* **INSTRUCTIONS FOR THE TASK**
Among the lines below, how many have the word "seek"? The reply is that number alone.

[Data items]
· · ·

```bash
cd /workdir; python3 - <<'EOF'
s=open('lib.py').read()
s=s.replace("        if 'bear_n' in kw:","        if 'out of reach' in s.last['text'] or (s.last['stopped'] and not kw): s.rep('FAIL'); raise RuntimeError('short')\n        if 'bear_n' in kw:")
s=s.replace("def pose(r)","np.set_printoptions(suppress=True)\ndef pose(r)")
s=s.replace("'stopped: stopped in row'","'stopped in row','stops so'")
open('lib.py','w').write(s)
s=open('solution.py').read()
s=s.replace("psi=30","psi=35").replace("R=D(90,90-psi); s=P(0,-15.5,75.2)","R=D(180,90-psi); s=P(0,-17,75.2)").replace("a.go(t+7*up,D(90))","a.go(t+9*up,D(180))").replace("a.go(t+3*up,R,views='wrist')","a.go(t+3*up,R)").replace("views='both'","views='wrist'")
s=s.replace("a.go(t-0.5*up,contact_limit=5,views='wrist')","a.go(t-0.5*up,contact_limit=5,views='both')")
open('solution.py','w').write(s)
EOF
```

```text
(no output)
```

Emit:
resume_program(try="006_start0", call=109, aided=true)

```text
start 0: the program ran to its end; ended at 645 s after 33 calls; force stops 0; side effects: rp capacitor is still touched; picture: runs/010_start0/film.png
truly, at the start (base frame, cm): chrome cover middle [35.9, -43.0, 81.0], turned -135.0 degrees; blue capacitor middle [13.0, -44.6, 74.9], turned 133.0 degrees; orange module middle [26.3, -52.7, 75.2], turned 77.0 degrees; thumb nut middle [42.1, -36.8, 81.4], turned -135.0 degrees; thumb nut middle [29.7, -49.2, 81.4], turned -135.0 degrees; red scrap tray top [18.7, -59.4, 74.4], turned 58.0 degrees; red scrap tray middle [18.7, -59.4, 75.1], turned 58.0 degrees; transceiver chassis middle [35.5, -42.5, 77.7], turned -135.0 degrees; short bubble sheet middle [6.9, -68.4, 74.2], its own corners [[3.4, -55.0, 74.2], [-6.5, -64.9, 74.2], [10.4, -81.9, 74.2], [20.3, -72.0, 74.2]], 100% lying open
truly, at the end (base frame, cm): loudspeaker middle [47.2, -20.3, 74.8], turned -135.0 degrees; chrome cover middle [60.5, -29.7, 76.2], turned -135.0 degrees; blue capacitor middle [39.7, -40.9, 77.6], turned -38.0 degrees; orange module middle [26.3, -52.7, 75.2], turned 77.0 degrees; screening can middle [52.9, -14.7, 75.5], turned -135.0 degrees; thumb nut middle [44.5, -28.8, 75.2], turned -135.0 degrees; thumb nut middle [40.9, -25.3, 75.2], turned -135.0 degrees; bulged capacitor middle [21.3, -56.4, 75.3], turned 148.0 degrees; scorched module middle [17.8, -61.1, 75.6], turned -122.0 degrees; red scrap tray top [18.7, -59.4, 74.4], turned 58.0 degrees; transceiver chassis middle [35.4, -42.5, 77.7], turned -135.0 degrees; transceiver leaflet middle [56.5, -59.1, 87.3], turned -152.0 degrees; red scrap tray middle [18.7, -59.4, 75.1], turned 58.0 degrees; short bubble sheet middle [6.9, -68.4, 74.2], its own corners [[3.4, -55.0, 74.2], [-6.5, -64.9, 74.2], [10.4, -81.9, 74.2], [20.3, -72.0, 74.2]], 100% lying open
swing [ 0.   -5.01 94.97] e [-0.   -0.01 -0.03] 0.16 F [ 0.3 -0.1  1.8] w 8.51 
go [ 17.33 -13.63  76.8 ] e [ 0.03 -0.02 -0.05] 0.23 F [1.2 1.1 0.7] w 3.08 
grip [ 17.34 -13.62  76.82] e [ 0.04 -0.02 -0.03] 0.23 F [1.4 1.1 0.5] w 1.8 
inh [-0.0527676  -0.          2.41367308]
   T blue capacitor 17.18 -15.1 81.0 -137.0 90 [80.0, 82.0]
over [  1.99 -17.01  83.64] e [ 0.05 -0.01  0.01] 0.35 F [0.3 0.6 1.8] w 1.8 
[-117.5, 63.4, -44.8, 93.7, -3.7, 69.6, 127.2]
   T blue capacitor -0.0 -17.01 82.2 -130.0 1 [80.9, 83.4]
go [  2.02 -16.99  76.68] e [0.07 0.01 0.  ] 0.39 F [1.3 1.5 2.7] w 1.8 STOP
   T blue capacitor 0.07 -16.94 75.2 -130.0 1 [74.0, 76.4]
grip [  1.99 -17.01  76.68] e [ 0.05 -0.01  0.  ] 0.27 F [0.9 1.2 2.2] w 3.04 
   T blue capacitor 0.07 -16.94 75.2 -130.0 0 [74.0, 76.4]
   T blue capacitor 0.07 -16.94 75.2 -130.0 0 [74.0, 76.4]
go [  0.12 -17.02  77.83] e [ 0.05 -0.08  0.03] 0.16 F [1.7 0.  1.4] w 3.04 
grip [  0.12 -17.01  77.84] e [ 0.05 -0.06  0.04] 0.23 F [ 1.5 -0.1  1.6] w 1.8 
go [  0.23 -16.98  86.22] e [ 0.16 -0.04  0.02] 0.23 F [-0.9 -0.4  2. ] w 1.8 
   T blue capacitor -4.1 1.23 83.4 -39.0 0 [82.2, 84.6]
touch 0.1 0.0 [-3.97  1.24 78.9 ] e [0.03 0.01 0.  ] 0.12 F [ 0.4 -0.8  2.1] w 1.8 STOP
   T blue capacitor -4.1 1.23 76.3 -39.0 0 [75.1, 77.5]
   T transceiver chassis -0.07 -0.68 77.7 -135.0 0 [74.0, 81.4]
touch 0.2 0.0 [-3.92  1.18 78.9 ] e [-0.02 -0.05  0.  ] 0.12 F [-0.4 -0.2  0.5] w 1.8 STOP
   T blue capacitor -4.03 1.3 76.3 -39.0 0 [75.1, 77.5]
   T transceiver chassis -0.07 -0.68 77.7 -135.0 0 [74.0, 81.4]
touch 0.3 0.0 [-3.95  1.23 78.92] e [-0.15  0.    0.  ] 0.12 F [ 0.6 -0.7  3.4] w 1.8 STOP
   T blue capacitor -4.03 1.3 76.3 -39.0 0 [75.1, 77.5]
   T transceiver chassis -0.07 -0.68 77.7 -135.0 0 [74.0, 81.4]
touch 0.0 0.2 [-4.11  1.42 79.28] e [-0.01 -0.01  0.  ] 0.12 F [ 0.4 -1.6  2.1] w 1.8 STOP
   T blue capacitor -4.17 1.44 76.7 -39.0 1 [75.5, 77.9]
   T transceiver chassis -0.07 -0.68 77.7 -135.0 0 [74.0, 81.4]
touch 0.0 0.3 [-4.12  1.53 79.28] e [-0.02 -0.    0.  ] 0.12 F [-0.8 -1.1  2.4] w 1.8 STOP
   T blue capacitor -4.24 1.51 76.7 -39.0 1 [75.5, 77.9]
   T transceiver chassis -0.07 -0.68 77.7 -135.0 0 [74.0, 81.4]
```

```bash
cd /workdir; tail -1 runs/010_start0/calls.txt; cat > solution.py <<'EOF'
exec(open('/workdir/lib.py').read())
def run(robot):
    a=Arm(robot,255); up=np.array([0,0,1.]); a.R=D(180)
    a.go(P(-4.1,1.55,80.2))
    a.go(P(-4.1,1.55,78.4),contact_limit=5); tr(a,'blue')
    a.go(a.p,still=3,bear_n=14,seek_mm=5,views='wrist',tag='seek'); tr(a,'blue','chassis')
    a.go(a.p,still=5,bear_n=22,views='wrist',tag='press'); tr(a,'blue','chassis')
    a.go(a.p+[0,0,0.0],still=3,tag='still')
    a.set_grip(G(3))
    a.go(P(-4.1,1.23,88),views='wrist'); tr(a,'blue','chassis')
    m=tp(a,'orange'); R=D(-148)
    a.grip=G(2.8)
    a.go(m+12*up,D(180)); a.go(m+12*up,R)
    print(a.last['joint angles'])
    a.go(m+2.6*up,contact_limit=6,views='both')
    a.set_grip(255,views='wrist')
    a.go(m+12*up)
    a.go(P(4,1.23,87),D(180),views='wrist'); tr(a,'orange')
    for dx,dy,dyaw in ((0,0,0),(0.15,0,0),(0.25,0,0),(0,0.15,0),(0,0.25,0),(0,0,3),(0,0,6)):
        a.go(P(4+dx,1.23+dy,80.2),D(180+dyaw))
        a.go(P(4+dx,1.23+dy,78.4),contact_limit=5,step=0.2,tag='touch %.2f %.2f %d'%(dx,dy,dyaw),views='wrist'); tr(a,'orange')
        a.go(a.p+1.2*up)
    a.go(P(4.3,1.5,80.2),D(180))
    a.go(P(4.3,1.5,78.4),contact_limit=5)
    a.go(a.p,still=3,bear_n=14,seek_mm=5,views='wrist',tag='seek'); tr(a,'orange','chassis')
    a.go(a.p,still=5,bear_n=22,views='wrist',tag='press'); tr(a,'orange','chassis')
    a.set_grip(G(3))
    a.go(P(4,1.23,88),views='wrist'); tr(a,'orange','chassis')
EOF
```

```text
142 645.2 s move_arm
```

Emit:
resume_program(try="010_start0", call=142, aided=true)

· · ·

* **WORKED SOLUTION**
2